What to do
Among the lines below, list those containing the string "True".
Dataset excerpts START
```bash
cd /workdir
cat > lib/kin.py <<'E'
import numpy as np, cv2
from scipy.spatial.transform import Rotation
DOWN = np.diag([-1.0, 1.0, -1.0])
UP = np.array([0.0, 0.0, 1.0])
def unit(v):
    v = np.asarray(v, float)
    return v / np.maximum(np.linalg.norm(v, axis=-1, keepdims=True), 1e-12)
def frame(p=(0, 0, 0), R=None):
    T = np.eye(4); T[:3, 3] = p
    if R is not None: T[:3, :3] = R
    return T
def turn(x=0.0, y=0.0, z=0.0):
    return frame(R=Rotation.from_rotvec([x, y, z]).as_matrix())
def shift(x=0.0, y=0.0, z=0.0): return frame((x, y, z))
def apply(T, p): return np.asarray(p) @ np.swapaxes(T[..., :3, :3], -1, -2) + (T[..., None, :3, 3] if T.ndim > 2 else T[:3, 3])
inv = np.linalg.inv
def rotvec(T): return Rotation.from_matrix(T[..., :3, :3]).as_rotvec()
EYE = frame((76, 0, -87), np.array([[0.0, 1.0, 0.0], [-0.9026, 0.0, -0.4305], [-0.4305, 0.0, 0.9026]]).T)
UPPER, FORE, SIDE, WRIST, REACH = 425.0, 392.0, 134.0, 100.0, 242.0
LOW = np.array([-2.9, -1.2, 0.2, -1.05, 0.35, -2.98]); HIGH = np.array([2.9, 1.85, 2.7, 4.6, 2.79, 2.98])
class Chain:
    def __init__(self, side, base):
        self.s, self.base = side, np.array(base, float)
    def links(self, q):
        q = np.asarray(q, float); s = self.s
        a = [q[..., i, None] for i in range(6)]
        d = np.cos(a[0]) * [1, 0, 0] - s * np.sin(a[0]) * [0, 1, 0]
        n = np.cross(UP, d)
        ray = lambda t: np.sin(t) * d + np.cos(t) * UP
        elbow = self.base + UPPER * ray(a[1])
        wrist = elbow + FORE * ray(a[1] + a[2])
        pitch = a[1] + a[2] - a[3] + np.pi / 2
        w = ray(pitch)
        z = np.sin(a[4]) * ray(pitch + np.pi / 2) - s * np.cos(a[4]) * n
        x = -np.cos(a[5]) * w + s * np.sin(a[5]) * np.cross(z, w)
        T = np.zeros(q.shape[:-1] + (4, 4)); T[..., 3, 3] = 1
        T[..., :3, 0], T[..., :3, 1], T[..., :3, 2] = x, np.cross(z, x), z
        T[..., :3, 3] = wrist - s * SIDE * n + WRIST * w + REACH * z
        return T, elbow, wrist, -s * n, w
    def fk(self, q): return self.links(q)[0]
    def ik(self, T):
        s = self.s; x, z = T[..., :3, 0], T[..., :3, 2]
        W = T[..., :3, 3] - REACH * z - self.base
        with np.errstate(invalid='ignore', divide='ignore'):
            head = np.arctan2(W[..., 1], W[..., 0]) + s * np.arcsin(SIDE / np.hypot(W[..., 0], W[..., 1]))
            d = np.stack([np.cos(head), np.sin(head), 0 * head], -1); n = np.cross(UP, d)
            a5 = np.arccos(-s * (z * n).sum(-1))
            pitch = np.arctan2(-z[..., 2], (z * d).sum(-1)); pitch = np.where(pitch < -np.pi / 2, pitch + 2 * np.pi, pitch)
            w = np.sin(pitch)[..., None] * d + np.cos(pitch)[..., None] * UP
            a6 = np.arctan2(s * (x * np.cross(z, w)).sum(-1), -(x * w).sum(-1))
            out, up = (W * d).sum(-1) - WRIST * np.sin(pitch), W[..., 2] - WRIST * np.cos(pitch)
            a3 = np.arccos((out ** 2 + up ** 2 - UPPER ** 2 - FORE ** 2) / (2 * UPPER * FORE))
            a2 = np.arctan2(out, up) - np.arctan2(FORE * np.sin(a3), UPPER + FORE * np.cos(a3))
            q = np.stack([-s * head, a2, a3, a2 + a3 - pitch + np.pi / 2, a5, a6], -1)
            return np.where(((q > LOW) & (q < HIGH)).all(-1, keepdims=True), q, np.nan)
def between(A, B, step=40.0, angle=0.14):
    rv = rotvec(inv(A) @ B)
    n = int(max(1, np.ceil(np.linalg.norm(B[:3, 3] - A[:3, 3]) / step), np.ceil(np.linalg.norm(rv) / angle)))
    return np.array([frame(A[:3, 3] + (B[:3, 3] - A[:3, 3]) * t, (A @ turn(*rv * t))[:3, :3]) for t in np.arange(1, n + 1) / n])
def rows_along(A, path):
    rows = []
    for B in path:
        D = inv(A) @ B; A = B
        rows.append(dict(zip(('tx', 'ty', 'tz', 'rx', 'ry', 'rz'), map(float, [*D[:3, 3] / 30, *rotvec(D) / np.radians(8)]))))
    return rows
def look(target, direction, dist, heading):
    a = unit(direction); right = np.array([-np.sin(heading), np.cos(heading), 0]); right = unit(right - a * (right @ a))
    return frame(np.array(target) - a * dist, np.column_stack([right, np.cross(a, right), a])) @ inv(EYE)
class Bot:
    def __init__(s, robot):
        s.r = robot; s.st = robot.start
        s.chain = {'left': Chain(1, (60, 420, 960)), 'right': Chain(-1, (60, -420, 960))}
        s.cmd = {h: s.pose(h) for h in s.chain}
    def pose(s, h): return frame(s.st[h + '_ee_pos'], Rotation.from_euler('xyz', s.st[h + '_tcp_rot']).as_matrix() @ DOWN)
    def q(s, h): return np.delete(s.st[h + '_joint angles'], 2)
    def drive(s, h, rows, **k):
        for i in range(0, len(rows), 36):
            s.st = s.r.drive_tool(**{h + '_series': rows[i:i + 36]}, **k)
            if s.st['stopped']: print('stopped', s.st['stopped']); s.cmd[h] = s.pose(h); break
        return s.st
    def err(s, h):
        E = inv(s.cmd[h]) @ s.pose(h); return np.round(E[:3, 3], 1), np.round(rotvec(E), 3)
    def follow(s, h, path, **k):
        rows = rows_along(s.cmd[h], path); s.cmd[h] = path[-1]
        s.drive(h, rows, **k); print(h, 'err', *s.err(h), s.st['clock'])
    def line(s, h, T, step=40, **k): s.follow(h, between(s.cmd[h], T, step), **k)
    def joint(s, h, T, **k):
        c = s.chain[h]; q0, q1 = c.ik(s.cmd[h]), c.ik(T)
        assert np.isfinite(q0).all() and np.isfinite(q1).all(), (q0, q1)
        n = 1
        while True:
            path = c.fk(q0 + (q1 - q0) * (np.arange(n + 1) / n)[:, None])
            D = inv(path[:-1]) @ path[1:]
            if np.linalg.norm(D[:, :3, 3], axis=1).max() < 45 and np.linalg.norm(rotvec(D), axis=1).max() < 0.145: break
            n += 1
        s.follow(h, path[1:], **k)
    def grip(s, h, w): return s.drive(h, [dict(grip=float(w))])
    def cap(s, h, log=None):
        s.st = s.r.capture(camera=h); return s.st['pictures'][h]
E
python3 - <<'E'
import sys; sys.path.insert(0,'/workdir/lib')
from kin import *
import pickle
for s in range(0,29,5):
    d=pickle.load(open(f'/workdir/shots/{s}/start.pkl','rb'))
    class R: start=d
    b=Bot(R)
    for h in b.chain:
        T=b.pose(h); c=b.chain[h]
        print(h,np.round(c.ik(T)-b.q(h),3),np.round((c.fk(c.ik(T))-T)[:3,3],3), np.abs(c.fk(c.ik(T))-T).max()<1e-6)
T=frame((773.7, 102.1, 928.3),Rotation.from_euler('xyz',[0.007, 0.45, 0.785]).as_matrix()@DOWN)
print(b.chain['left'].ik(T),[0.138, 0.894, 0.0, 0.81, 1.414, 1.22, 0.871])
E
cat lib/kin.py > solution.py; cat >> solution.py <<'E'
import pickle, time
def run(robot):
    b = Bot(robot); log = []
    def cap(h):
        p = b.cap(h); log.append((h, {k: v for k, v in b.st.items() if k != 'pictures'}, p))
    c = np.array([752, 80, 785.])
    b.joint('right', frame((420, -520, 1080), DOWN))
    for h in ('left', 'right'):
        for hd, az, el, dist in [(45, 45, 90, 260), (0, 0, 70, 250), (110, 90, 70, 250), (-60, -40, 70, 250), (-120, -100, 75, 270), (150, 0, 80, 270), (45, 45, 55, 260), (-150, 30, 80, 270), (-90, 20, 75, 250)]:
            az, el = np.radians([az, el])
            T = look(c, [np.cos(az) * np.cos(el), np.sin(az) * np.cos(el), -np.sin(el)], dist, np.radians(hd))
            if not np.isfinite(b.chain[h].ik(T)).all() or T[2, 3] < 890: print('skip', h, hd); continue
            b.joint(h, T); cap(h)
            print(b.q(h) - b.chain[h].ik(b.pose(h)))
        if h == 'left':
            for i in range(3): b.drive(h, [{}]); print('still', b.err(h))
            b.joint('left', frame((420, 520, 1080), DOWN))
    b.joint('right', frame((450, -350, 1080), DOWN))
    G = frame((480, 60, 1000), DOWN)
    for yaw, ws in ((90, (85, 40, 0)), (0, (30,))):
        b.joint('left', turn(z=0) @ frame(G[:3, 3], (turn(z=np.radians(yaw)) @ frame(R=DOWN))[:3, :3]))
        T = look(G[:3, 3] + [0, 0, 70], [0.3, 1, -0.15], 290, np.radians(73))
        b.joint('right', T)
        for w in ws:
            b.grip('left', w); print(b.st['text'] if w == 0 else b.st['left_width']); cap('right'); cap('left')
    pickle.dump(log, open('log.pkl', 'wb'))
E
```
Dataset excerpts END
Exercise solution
    return v / np.maximum(np.linalg.norm(v, axis=-1, keepdims=True), 1e-12)
            return np.where(((q > LOW) & (q < HIGH)).all(-1, keepdims=True), q, np.nan)
        while True:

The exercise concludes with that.